There are lots of different ways to be a good mother. Some mothers get down on the floor and play with their kids. Some mothers keep a perfectly clean house, somehow teaching their children to always take their shoes off at the door and eat sitting down at the table. Some mothers teach their kids to be bilingual. Some mothers are ultra crafty or take photos of their kids that are so cute they look like little Pottery Barn models. Some mothers know the secret to getting kids to eat anything they cook. And then there are the sporty mothers who can teach their kids to do cartwheels and shoot basketballs.

Press Here
Every mother has her special thing—lets call it a “mother-talent”—that make her kids idolize her; something that really makes her know that she is a good mother; something that gives her that reassuring feeling that even though she might make some mistakes there is at least one thing that will bring everything back to balance again. And someday, when her kids look back on their childhood and they write their memoir they’ll say, “my mother and I always did this, and it was our special thing.”

But I am not the kind of mom that gets on the floor and plays with her kids.

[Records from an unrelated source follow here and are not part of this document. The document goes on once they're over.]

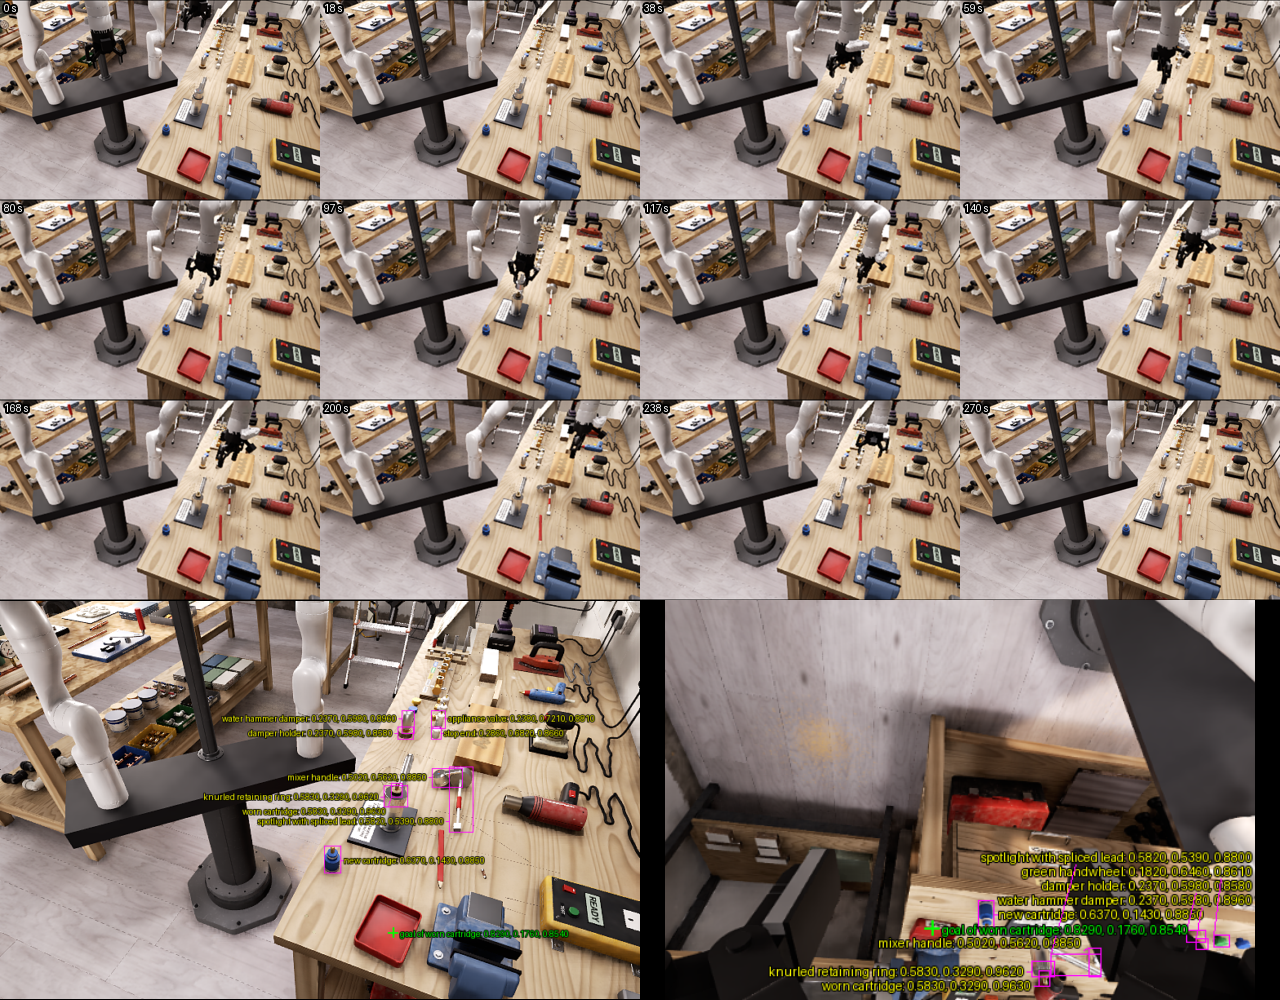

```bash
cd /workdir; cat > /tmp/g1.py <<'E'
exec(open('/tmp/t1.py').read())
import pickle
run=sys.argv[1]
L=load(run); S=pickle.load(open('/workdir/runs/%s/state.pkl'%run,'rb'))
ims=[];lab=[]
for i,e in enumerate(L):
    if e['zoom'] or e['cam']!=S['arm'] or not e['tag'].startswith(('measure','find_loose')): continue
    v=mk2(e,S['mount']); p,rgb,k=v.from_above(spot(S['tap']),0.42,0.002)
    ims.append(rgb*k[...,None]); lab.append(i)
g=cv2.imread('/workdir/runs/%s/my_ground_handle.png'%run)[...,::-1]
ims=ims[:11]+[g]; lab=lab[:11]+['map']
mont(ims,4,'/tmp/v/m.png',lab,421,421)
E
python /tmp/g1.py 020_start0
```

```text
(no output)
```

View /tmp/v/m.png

I don’t keep a clean house. My kids prefer whole wheat Ritz crackers over anything I cook. I don’t teach my kids other languages and contrary to what I try to make you believe, I am only semi-crafty. My kids are much cuter in real life than in the photos I take of them, and anyone who knows me knows I am most definitely not the sporty type.

A Little Prairie House [Book]
No, those are not my special mother-talents. And I am okay with that, because I know that there is more than one way to be an excellent mom. I have another mother-talent that I love, and I would never trade it for anything. My special mother-talent is reading.
In the eight years that I have been a mother I think I have read at least a thousand picture books, most of them twice. I have also read dozens of chapter books outloud. We listen to books on tape in the car, and my daughters and I all love to write our own stories to share with each other, illustrations and all.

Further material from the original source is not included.